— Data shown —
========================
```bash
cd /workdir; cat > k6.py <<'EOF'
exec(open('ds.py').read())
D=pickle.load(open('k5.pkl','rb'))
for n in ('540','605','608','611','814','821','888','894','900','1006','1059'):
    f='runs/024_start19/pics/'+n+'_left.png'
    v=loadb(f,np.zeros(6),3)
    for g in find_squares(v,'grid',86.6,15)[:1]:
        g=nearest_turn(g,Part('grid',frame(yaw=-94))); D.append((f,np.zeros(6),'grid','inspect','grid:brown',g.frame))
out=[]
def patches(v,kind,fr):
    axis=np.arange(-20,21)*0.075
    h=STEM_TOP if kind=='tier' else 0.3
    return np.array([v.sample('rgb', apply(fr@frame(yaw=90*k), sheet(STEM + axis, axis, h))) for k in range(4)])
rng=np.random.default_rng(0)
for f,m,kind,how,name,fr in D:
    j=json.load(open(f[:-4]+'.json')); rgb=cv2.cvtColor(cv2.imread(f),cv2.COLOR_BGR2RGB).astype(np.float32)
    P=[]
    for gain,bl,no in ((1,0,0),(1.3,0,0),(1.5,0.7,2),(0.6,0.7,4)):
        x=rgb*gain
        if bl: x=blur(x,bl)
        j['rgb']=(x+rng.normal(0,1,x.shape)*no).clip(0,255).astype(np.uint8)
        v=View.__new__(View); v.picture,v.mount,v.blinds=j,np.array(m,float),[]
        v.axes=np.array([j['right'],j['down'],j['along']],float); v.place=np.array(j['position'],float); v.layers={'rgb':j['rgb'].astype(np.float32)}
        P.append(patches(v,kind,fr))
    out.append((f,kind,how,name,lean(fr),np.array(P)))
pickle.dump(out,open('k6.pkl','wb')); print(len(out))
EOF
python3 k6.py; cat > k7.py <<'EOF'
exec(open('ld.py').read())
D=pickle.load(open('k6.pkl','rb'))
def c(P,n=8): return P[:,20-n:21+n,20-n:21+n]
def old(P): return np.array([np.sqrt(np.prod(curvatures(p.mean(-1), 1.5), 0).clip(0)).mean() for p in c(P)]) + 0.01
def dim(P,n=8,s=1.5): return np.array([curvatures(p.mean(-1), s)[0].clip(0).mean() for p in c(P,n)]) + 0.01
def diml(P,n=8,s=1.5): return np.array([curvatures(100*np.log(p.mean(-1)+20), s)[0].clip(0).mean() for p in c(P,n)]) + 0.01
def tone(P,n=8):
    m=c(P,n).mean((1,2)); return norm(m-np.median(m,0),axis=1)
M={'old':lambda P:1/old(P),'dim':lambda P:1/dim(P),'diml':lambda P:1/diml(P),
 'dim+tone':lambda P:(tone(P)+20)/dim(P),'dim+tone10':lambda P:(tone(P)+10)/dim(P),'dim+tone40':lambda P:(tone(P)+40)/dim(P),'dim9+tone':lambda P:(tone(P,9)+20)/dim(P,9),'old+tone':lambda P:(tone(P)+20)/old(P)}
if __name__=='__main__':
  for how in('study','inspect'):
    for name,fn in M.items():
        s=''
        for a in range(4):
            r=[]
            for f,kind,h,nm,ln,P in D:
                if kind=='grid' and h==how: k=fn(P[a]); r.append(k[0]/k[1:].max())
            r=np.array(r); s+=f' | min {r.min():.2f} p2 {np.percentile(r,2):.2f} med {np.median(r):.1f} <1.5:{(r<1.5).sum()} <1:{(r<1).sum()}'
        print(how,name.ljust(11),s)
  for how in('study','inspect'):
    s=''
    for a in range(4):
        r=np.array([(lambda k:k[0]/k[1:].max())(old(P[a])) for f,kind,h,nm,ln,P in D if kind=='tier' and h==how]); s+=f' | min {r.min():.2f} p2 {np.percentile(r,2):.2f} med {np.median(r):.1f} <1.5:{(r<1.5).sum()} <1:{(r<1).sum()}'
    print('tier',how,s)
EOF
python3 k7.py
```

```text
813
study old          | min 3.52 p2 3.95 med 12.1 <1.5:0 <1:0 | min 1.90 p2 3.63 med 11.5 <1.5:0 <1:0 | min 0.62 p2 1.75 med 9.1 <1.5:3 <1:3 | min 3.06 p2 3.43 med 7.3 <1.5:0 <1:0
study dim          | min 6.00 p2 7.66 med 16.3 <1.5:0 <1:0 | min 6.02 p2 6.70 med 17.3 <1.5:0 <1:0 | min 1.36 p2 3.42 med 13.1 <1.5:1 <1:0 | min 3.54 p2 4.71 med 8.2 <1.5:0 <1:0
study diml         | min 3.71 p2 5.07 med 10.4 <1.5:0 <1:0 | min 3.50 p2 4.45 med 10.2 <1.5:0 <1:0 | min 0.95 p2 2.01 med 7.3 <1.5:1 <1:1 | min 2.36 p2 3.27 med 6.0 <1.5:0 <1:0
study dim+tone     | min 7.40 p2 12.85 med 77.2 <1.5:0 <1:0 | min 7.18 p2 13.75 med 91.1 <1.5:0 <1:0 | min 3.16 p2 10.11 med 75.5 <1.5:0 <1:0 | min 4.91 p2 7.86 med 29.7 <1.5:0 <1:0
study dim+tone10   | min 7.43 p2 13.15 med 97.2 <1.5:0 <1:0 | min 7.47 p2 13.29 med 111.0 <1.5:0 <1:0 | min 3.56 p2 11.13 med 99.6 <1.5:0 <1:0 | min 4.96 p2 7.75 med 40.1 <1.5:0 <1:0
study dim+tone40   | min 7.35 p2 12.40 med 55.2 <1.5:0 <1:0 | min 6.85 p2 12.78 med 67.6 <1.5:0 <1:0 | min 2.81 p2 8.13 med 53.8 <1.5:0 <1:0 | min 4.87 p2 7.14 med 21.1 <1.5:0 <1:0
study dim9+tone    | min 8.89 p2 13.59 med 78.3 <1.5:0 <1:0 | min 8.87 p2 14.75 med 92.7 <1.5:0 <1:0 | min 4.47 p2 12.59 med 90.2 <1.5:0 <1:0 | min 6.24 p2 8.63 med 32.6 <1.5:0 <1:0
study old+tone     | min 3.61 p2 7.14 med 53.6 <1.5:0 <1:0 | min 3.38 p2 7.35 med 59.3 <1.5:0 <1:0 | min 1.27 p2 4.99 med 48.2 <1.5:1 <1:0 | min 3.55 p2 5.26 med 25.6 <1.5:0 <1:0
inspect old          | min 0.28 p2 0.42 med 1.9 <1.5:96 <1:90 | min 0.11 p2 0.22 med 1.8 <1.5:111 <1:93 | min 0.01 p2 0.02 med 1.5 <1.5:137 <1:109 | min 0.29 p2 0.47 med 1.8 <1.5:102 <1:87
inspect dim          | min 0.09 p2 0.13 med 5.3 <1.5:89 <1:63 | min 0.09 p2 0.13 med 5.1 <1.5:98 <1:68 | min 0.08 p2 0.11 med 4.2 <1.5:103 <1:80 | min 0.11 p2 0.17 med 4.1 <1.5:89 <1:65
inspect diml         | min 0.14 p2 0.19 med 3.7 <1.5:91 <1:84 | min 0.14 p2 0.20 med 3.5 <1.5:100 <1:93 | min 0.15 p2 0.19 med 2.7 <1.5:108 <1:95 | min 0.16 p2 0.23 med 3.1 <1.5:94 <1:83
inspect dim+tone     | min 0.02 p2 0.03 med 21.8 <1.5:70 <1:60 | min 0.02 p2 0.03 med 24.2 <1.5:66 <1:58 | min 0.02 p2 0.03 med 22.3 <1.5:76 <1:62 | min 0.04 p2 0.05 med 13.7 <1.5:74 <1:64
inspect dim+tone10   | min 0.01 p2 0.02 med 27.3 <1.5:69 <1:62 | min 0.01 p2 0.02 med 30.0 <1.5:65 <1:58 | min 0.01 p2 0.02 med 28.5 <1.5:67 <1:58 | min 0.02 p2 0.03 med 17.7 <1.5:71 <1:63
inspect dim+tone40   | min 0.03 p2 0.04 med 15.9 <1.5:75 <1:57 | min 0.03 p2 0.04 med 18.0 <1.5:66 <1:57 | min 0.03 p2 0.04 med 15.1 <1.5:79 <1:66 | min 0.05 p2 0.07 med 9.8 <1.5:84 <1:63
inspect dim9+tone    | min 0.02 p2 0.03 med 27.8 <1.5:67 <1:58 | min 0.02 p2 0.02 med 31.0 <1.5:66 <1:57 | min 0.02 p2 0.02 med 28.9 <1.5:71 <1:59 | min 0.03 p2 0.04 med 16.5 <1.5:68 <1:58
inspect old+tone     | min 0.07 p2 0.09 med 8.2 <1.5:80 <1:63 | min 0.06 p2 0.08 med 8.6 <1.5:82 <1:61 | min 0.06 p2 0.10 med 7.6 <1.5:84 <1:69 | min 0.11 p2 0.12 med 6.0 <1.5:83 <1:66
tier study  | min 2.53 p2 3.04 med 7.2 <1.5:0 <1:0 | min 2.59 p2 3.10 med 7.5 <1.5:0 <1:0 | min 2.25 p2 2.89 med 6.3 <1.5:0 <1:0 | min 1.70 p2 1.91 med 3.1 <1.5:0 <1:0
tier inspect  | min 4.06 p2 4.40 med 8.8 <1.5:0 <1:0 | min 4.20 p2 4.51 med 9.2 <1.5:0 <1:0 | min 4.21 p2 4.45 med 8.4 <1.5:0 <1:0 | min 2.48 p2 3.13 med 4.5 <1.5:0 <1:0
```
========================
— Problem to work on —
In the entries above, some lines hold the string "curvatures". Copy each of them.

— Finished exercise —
def old(P): return np.array([np.sqrt(np.prod(curvatures(p.mean(-1), 1.5), 0).clip(0)).mean() for p in c(P)]) + 0.01
def dim(P,n=8,s=1.5): return np.array([curvatures(p.mean(-1), s)[0].clip(0).mean() for p in c(P,n)]) + 0.01
def diml(P,n=8,s=1.5): return np.array([curvatures(100*np.log(p.mean(-1)+20), s)[0].clip(0).mean() for p in c(P,n)]) + 0.01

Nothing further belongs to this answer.